春場所、初土俵から所要8場所というスピード出世を果たした新十両熱海富士。
元大関小錦や把瑠都に並ぶ歴代7位のスピード出世はもちろんですが、19歳という若さでの昇進も注目されています。
今回は、誕生すると何かと期待や注目をされる「10代関取」について調べていきたいと思います。

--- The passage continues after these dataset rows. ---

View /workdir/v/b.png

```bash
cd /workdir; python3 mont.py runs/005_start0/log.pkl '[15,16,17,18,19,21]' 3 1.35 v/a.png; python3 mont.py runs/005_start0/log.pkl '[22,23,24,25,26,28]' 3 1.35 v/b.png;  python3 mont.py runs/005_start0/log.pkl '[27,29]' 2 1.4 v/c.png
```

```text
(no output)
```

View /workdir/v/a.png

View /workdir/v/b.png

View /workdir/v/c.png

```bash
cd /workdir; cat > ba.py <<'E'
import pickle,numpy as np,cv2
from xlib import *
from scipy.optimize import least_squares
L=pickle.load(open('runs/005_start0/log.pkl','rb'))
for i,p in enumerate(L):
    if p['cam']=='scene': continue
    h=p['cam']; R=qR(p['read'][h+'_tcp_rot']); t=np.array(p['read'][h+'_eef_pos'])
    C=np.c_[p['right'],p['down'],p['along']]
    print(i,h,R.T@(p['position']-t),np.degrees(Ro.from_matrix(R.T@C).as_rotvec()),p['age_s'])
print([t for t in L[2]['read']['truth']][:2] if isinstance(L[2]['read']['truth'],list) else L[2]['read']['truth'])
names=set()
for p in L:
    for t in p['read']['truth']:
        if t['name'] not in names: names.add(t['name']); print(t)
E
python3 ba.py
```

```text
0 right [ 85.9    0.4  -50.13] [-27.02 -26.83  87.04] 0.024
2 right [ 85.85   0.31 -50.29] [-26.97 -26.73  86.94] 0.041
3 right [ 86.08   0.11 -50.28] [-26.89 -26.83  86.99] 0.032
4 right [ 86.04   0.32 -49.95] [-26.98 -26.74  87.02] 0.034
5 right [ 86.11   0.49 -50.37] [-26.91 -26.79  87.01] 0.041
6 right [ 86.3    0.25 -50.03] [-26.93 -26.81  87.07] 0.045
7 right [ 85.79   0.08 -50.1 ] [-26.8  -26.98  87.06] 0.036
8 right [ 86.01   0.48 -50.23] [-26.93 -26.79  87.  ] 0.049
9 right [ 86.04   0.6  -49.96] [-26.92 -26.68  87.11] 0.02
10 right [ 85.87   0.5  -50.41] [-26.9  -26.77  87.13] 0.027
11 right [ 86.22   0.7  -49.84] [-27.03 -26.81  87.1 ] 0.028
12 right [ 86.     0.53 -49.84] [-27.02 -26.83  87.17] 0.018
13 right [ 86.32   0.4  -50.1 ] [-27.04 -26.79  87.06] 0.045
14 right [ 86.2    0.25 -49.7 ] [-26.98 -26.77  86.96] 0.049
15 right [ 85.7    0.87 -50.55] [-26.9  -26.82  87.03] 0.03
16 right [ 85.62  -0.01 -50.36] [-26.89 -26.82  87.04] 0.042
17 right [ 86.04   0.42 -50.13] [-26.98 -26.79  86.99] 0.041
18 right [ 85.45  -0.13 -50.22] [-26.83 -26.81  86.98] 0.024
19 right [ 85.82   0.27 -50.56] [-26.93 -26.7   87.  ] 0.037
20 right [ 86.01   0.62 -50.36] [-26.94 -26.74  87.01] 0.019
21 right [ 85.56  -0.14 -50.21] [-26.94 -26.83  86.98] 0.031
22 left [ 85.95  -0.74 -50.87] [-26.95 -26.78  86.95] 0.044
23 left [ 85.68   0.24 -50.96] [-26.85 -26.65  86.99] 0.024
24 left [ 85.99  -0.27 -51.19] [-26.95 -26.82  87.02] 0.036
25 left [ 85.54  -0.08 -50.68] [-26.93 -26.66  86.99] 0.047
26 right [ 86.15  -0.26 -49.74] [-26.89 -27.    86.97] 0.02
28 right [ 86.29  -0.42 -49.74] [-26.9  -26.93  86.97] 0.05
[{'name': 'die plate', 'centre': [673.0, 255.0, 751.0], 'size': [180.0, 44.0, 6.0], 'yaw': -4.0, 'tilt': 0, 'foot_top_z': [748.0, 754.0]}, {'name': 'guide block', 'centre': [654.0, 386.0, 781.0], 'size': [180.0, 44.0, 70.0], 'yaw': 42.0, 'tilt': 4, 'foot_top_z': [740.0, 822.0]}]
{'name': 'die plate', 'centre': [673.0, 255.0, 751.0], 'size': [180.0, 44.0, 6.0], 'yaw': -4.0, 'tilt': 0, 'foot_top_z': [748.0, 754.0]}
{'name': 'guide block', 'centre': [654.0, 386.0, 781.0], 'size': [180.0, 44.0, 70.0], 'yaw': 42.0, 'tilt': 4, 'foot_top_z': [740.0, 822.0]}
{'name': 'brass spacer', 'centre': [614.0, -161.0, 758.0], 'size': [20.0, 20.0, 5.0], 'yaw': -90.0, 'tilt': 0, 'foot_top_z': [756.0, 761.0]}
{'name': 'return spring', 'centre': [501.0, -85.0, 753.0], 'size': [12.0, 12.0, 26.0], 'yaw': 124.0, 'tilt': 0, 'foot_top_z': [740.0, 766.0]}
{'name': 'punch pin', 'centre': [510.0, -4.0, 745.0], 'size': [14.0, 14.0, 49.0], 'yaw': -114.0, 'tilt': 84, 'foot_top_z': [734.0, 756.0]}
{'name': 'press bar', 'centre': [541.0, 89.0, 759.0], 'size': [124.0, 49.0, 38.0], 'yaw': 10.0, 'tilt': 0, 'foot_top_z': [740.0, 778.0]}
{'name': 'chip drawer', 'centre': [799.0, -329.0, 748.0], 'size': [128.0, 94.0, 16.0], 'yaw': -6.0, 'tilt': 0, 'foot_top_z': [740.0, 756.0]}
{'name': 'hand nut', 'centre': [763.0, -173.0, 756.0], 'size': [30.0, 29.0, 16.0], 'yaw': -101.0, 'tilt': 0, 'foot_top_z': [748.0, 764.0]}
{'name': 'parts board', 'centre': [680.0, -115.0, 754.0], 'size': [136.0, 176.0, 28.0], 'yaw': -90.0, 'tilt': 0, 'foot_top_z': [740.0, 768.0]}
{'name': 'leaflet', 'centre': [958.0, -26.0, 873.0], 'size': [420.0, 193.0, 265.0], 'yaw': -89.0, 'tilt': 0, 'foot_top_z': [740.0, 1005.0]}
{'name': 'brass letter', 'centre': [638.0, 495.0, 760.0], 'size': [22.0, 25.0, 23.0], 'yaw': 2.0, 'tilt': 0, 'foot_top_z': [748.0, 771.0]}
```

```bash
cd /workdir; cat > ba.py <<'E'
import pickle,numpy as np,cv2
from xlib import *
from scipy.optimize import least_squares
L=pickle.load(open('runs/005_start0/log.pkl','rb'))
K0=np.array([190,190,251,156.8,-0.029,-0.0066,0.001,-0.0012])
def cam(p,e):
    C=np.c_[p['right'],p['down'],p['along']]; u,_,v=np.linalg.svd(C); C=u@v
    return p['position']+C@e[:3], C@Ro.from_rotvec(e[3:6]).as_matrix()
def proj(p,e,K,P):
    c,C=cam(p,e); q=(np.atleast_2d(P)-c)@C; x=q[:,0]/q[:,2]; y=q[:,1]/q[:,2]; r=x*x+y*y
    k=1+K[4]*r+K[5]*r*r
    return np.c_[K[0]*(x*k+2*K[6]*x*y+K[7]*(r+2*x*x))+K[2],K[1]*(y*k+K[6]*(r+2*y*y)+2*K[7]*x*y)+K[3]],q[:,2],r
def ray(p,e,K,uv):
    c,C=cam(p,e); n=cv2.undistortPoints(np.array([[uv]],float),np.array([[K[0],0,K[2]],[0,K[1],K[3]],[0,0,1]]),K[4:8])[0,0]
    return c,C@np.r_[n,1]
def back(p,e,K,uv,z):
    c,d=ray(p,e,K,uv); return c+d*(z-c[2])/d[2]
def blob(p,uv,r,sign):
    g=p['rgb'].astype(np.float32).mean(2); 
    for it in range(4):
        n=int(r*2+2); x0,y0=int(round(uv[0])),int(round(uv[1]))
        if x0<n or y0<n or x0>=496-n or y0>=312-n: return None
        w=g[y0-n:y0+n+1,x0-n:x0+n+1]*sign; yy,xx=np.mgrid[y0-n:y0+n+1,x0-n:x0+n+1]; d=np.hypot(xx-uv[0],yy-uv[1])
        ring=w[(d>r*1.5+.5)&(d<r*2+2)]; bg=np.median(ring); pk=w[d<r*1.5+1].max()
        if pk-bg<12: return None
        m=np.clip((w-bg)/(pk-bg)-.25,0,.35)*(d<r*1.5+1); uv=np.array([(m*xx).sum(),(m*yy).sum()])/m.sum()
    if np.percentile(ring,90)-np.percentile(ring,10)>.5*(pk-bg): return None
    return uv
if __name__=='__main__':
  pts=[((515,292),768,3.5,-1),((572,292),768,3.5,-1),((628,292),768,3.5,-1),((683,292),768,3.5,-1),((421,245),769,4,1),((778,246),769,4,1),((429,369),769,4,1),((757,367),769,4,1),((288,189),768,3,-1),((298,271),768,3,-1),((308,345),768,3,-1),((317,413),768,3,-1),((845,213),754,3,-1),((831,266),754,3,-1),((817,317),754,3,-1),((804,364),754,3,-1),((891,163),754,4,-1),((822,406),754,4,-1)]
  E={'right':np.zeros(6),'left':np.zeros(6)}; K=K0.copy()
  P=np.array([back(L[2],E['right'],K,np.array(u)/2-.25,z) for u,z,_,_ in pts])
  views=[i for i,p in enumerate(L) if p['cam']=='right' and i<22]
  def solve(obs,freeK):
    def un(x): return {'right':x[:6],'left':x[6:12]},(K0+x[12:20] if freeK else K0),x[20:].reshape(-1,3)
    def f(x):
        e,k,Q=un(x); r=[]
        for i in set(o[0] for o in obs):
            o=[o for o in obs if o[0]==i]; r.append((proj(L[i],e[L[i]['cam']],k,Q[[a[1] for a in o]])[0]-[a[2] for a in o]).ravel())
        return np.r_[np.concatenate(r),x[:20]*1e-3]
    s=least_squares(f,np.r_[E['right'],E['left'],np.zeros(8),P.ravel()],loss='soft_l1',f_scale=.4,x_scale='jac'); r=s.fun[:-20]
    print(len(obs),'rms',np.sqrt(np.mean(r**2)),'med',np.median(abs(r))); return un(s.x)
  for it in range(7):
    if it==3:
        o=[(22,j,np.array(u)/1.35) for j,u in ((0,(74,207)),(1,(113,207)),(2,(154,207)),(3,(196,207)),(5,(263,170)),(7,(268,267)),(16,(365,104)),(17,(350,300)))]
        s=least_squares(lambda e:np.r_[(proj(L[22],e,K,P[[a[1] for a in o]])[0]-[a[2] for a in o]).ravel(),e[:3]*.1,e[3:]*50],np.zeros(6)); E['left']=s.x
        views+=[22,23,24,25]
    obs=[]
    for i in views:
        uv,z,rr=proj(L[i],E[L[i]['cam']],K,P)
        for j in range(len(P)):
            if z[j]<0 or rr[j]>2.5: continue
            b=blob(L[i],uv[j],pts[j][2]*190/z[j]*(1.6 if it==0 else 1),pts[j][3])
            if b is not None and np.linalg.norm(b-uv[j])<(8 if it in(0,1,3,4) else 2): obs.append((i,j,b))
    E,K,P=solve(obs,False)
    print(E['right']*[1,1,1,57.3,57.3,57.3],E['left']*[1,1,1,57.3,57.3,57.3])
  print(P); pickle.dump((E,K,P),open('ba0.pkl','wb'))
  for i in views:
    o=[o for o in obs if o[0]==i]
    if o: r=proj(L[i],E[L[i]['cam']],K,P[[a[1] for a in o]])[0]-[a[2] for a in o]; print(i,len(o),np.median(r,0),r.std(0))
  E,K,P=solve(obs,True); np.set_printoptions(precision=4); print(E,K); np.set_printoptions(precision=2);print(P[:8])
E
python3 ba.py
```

中卒から入門した力士であれば体づくりも含めて4年、高卒力士であれば足踏みしている暇はない2年、この短い期間で関取昇進を決めなければいけない10代での関取昇進。
これまでどんな力士が、10代で関取の座を射止めたのでしょうか?
平成以降の10代関取一覧
それでは、平成以降に10代で関取昇進をした力士の面々を見ていきたいと思います。世間的には未成年ですが、相撲界では一人前の関取になります。
(1990年代)※貴花田は89年 8名
貴花田(貴乃花):17歳2ヶ月
若花田(若乃花):19歳1ヶ月
巴富士:19歳4ヶ月
貴ノ浪:19歳3ヶ月
和歌乃山:19歳1ヶ月
魁皇:19歳5ヶ月
千代大海:19歳1ヶ月
栃東: 19歳5ヶ月
(2000年代) 6名
朝青龍:19歳10ヶ月
白鵬: 18歳9ヶ月
安馬(日馬富士):19歳10ヶ月
萩原(稀勢の里): 17歳9ヶ月
栃煌山:19歳5ヶ月
若ノ鵬:18歳5ヶ月
(2010年代) 6名
千代鳳:19歳4ヶ月
阿武咲:18歳5ヶ月
貴景勝: 19歳8ヶ月
貴源治: 19歳11ヶ月
(2020年代) 2名
北青鵬: 19歳9ヶ月
熱海富士: 19歳5ヶ月
10代関取はやはり凄い
平成以降の10代関取は全部で22名が誕生、平成以降約190場所ほど本場所を開催しているはずなので、1.5年に1名の十代関取が誕生している割合になります。
横綱誕生率脅威の27%!
数や割合云々よりもその中身が凄いです。
貴乃花、若乃花、朝青龍、白鵬、日馬富士、稀勢の里の6名が後に横綱に昇進。貴ノ浪、魁皇、千代大海、栃東、貴景勝の5名が大関。巴富士、和歌乃山、栃煌山、千代鳳、阿武咲の5名も三役昇進は果たしています。
実に10代関取を射止めた22名のうち、横綱昇進する確率が27%、大関以上で50%、三役以上になると昇進する確率は72%に跳ね上がります!
貴乃花-朝青龍-白鵬と、平成以降大きく優勝回数を伸ばし各時代の第一人者となった力士は、全て10代で関取昇進を果たしています。
コツコツ努力をして強くなることも大事ですが、やはり若いうちから出世も早かったことが分かります。
数字にすると分かる二人の凄さ?
こうして数字で現わしてみると、二人の横綱で新たに気付くことがあります。
まずは、2代目若乃花。
同時入門した弟貴花田が、史上最年少での昇進記録を次々と打ち立てていた為、出世の速さが陰に隠れ、苦労したように思っている方もいるかもしれませんが、一般的には出世スピードはかなり早く、兄弟揃って順調な出世だった事が分かります。
そしてもう一人は稀勢の里。
19歳での10代関取が並ぶ中、17歳という驚異的な速さで出世した稀勢の里だっただけに、その後苦労する時間が余計に長かったことが分かると思います。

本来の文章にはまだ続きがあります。